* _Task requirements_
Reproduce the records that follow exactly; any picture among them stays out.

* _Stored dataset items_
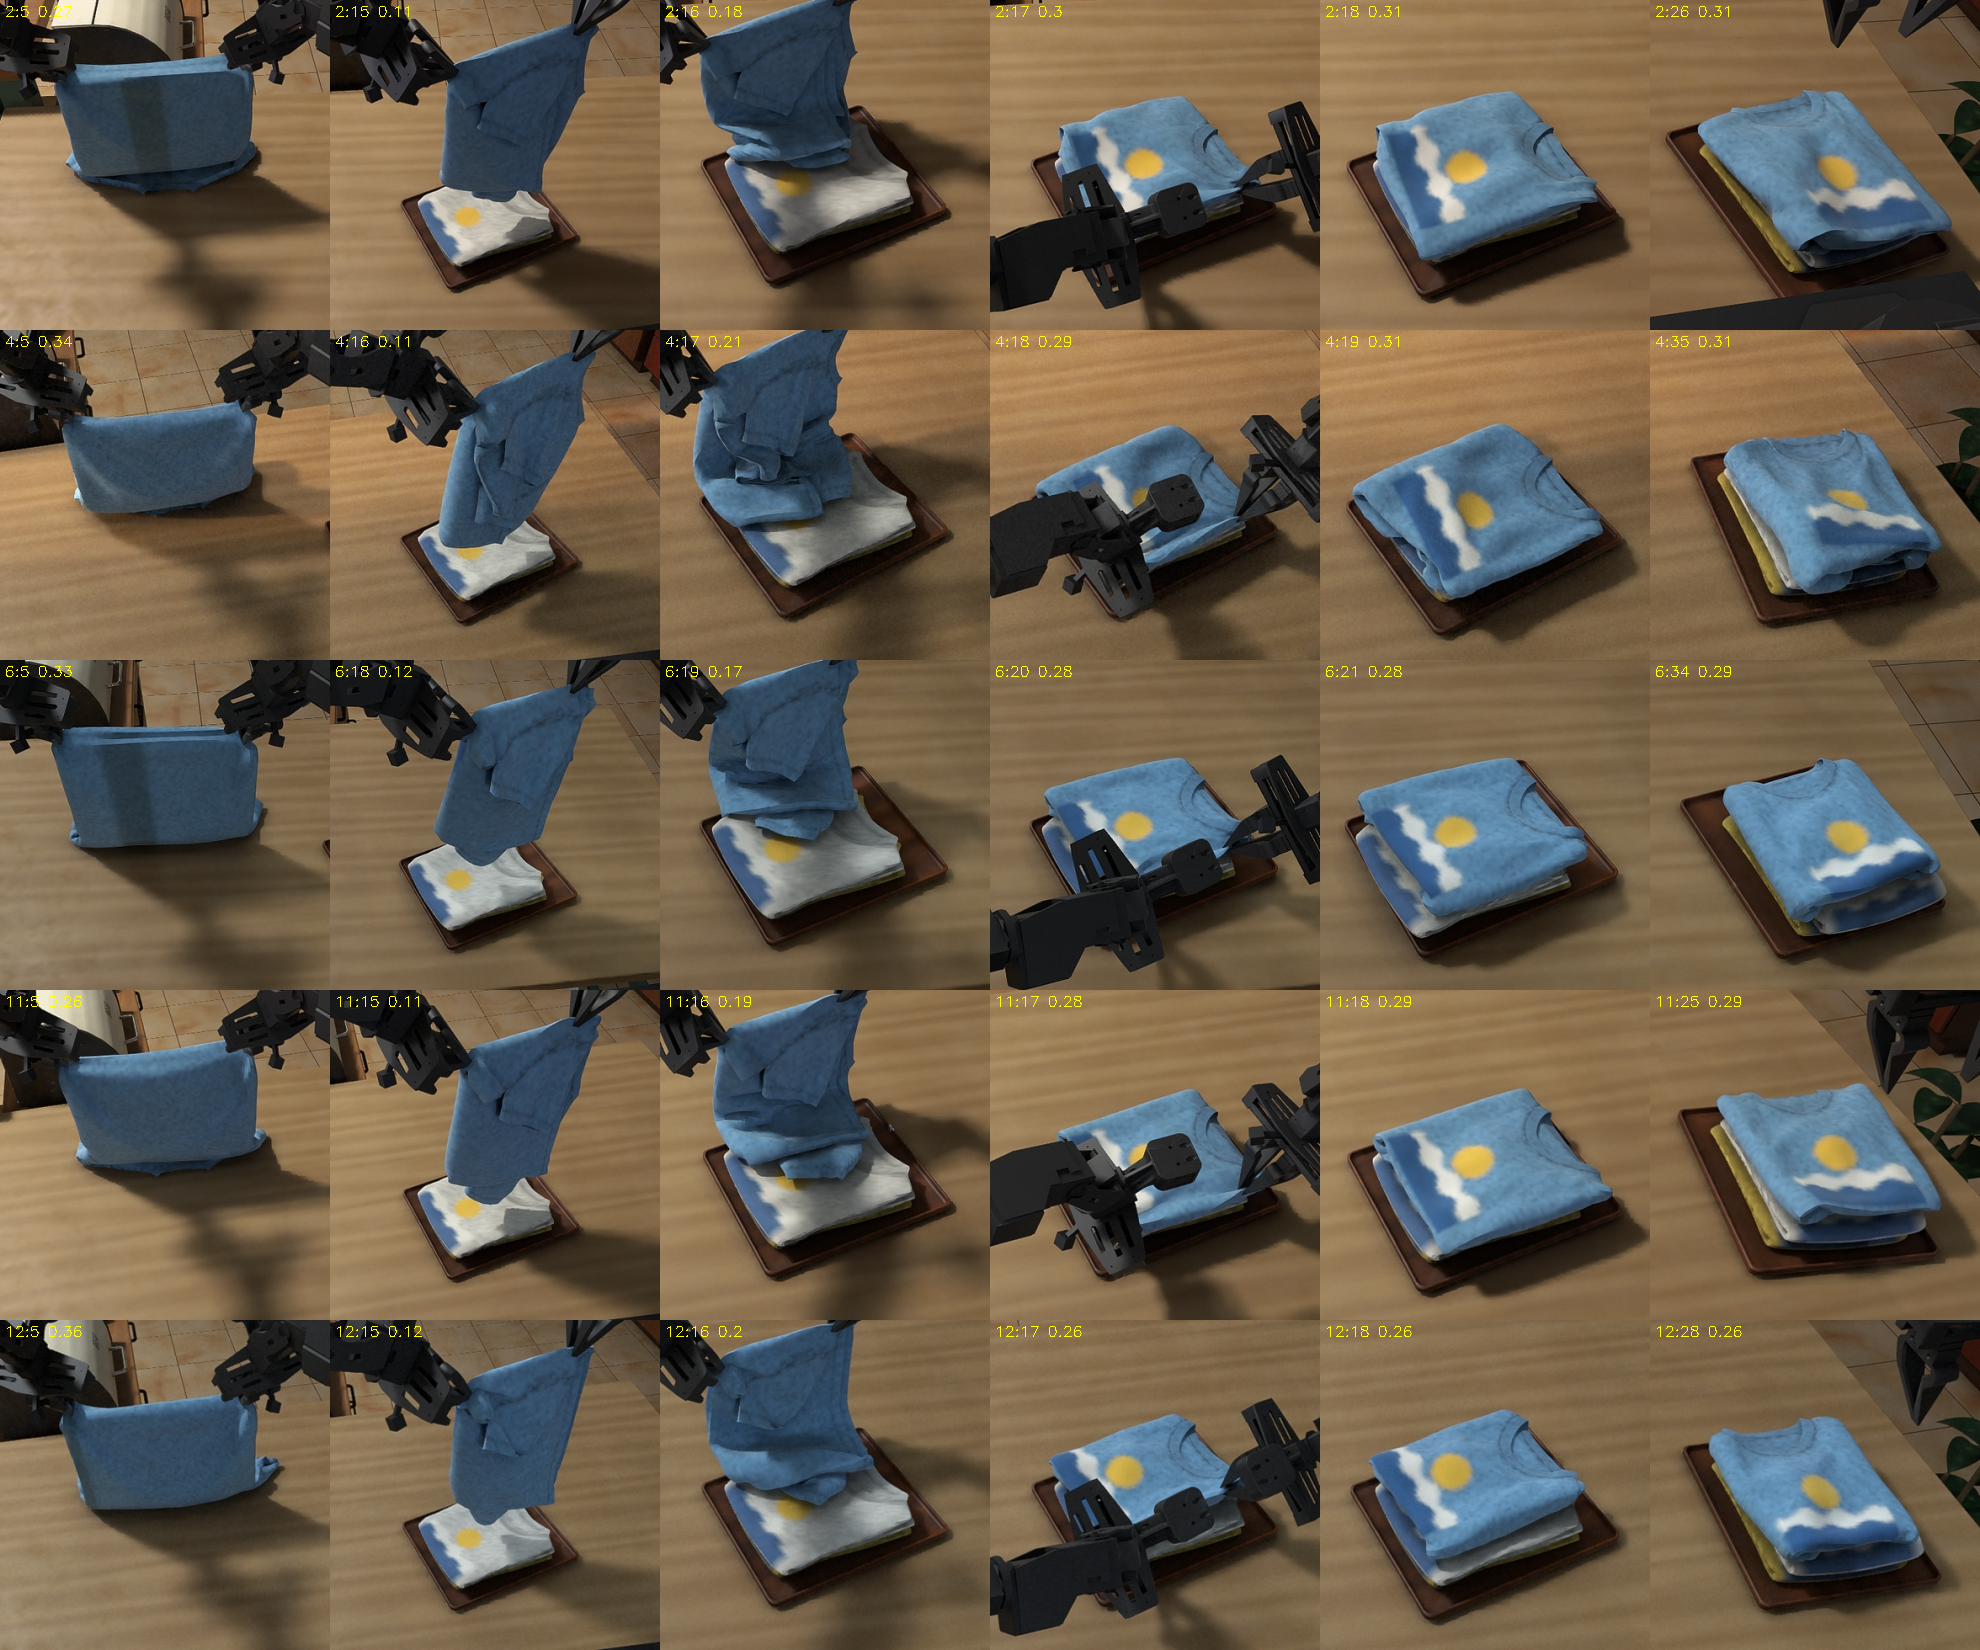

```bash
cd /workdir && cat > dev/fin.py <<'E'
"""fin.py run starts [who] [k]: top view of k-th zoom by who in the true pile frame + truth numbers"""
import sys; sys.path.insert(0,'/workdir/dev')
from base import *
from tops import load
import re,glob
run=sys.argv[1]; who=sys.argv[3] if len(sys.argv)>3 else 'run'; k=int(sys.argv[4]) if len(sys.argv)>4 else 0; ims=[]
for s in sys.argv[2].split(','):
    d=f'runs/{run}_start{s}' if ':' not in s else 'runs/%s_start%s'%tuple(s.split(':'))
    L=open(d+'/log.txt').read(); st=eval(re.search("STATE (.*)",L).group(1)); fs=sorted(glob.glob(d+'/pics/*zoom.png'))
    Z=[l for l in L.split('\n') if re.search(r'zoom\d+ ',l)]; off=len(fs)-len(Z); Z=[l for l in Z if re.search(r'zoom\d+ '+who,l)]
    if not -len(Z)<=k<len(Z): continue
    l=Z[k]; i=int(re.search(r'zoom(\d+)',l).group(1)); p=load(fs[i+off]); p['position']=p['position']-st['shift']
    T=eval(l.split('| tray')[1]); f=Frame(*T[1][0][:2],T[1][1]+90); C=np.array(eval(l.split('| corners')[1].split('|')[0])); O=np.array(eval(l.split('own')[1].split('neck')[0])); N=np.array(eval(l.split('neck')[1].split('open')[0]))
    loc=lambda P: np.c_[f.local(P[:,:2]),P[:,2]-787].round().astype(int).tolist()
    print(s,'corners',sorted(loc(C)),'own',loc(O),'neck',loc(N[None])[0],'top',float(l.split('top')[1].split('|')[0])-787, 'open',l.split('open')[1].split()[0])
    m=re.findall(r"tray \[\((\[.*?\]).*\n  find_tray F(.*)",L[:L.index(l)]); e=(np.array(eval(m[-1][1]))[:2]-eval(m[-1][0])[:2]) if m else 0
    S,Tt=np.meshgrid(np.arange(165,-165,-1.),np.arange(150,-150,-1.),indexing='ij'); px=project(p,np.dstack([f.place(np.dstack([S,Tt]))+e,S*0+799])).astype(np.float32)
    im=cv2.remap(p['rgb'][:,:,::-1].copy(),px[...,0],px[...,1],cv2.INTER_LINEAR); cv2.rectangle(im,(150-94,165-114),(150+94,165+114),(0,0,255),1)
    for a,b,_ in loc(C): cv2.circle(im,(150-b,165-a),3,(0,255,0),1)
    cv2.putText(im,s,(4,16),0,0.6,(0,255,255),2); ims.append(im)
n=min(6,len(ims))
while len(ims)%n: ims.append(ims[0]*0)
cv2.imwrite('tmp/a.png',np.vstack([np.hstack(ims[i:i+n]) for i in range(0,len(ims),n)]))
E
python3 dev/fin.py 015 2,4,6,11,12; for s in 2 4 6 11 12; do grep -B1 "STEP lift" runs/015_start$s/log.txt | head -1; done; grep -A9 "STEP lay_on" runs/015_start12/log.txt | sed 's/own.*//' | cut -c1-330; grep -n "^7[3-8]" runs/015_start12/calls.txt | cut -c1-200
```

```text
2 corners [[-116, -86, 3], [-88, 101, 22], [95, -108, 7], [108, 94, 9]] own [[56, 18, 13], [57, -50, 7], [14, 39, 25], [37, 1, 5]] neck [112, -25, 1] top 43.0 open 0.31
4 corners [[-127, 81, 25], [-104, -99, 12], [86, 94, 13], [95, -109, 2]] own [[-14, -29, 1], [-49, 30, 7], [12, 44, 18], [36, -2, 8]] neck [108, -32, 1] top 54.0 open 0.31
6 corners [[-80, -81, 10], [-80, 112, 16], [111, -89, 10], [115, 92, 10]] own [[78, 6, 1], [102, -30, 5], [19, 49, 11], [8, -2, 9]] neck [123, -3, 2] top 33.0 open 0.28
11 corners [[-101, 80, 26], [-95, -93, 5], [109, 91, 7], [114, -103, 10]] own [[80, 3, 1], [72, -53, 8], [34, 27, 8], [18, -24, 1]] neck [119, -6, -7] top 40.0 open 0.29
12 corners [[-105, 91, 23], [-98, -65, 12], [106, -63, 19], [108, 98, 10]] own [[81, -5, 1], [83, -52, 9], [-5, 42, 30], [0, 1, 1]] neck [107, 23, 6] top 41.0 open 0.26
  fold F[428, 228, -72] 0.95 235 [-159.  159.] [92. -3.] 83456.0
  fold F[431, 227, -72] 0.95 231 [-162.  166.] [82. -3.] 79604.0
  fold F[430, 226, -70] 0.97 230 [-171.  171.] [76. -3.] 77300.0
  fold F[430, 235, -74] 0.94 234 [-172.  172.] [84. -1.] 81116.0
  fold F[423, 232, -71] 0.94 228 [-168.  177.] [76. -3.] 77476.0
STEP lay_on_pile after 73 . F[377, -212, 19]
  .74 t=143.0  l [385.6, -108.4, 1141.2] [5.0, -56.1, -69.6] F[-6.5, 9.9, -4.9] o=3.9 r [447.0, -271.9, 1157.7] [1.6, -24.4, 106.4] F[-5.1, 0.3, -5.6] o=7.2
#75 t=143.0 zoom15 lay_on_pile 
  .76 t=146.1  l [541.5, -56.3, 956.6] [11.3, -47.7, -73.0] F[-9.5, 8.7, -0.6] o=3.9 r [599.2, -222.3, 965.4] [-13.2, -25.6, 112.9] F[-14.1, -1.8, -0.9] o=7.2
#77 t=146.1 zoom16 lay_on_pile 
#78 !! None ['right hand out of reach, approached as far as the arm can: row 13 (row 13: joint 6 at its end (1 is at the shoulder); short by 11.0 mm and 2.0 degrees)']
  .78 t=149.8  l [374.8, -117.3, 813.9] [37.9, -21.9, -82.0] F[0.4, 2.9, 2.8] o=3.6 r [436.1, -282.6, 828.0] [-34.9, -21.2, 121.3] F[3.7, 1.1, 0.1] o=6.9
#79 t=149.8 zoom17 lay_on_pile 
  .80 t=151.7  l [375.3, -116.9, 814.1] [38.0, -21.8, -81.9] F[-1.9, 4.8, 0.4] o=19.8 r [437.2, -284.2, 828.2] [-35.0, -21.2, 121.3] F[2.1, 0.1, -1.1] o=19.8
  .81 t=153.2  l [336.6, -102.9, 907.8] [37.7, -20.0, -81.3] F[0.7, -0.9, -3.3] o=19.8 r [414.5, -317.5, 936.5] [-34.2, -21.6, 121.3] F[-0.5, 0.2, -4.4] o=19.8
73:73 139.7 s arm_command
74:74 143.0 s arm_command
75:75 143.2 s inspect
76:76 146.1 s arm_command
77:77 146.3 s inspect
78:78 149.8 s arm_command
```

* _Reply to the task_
```bash
cd /workdir && cat > dev/fin.py <<'E'
"""fin.py run starts [who] [k]: top view of k-th zoom by who in the true pile frame + truth numbers"""
import sys; sys.path.insert(0,'/workdir/dev')
from base import *
from tops import load
import re,glob
run=sys.argv[1]; who=sys.argv[3] if len(sys.argv)>3 else 'run'; k=int(sys.argv[4]) if len(sys.argv)>4 else 0; ims=[]
for s in sys.argv[2].split(','):
    d=f'runs/{run}_start{s}' if ':' not in s else 'runs/%s_start%s'%tuple(s.split(':'))
    L=open(d+'/log.txt').read(); st=eval(re.search("STATE (.*)",L).group(1)); fs=sorted(glob.glob(d+'/pics/*zoom.png'))
    Z=[l for l in L.split('\n') if re.search(r'zoom\d+ ',l)]; off=len(fs)-len(Z); Z=[l for l in Z if re.search(r'zoom\d+ '+who,l)]
    if not -len(Z)<=k<len(Z): continue
    l=Z[k]; i=int(re.search(r'zoom(\d+)',l).group(1)); p=load(fs[i+off]); p['position']=p['position']-st['shift']
    T=eval(l.split('| tray')[1]); f=Frame(*T[1][0][:2],T[1][1]+90); C=np.array(eval(l.split('| corners')[1].split('|')[0])); O=np.array(eval(l.split('own')[1].split('neck')[0])); N=np.array(eval(l.split('neck')[1].split('open')[0]))
    loc=lambda P: np.c_[f.local(P[:,:2]),P[:,2]-787].round().astype(int).tolist()
    print(s,'corners',sorted(loc(C)),'own',loc(O),'neck',loc(N[None])[0],'top',float(l.split('top')[1].split('|')[0])-787, 'open',l.split('open')[1].split()[0])
    m=re.findall(r"tray \[\((\[.*?\]).*\n  find_tray F(.*)",L[:L.index(l)]); e=(np.array(eval(m[-1][1]))[:2]-eval(m[-1][0])[:2]) if m else 0
    S,Tt=np.meshgrid(np.arange(165,-165,-1.),np.arange(150,-150,-1.),indexing='ij'); px=project(p,np.dstack([f.place(np.dstack([S,Tt]))+e,S*0+799])).astype(np.float32)
    im=cv2.remap(p['rgb'][:,:,::-1].copy(),px[...,0],px[...,1],cv2.INTER_LINEAR); cv2.rectangle(im,(150-94,165-114),(150+94,165+114),(0,0,255),1)
    for a,b,_ in loc(C): cv2.circle(im,(150-b,165-a),3,(0,255,0),1)
    cv2.putText(im,s,(4,16),0,0.6,(0,255,255),2); ims.append(im)
n=min(6,len(ims))
while len(ims)%n: ims.append(ims[0]*0)
cv2.imwrite('tmp/a.png',np.vstack([np.hstack(ims[i:i+n]) for i in range(0,len(ims),n)]))
E
python3 dev/fin.py 015 2,4,6,11,12; for s in 2 4 6 11 12; do grep -B1 "STEP lift" runs/015_start$s/log.txt | head -1; done; grep -A9 "STEP lay_on" runs/015_start12/log.txt | sed 's/own.*//' | cut -c1-330; grep -n "^7[3-8]" runs/015_start12/calls.txt | cut -c1-200
```

```text
2 corners [[-116, -86, 3], [-88, 101, 22], [95, -108, 7], [108, 94, 9]] own [[56, 18, 13], [57, -50, 7], [14, 39, 25], [37, 1, 5]] neck [112, -25, 1] top 43.0 open 0.31
4 corners [[-127, 81, 25], [-104, -99, 12], [86, 94, 13], [95, -109, 2]] own [[-14, -29, 1], [-49, 30, 7], [12, 44, 18], [36, -2, 8]] neck [108, -32, 1] top 54.0 open 0.31
6 corners [[-80, -81, 10], [-80, 112, 16], [111, -89, 10], [115, 92, 10]] own [[78, 6, 1], [102, -30, 5], [19, 49, 11], [8, -2, 9]] neck [123, -3, 2] top 33.0 open 0.28
11 corners [[-101, 80, 26], [-95, -93, 5], [109, 91, 7], [114, -103, 10]] own [[80, 3, 1], [72, -53, 8], [34, 27, 8], [18, -24, 1]] neck [119, -6, -7] top 40.0 open 0.29
12 corners [[-105, 91, 23], [-98, -65, 12], [106, -63, 19], [108, 98, 10]] own [[81, -5, 1], [83, -52, 9], [-5, 42, 30], [0, 1, 1]] neck [107, 23, 6] top 41.0 open 0.26
  fold F[428, 228, -72] 0.95 235 [-159.  159.] [92. -3.] 83456.0
  fold F[431, 227, -72] 0.95 231 [-162.  166.] [82. -3.] 79604.0
  fold F[430, 226, -70] 0.97 230 [-171.  171.] [76. -3.] 77300.0
  fold F[430, 235, -74] 0.94 234 [-172.  172.] [84. -1.] 81116.0
  fold F[423, 232, -71] 0.94 228 [-168.  177.] [76. -3.] 77476.0
STEP lay_on_pile after 73 . F[377, -212, 19]
  .74 t=143.0  l [385.6, -108.4, 1141.2] [5.0, -56.1, -69.6] F[-6.5, 9.9, -4.9] o=3.9 r [447.0, -271.9, 1157.7] [1.6, -24.4, 106.4] F[-5.1, 0.3, -5.6] o=7.2
#75 t=143.0 zoom15 lay_on_pile 
  .76 t=146.1  l [541.5, -56.3, 956.6] [11.3, -47.7, -73.0] F[-9.5, 8.7, -0.6] o=3.9 r [599.2, -222.3, 965.4] [-13.2, -25.6, 112.9] F[-14.1, -1.8, -0.9] o=7.2
#77 t=146.1 zoom16 lay_on_pile 
#78 !! None ['right hand out of reach, approached as far as the arm can: row 13 (row 13: joint 6 at its end (1 is at the shoulder); short by 11.0 mm and 2.0 degrees)']
  .78 t=149.8  l [374.8, -117.3, 813.9] [37.9, -21.9, -82.0] F[0.4, 2.9, 2.8] o=3.6 r [436.1, -282.6, 828.0] [-34.9, -21.2, 121.3] F[3.7, 1.1, 0.1] o=6.9
#79 t=149.8 zoom17 lay_on_pile 
  .80 t=151.7  l [375.3, -116.9, 814.1] [38.0, -21.8, -81.9] F[-1.9, 4.8, 0.4] o=19.8 r [437.2, -284.2, 828.2] [-35.0, -21.2, 121.3] F[2.1, 0.1, -1.1] o=19.8
  .81 t=153.2  l [336.6, -102.9, 907.8] [37.7, -20.0, -81.3] F[0.7, -0.9, -3.3] o=19.8 r [414.5, -317.5, 936.5] [-34.2, -21.6, 121.3] F[-0.5, 0.2, -4.4] o=19.8
73:73 139.7 s arm_command
74:74 143.0 s arm_command
75:75 143.2 s inspect
76:76 146.1 s arm_command
77:77 146.3 s inspect
78:78 149.8 s arm_command
```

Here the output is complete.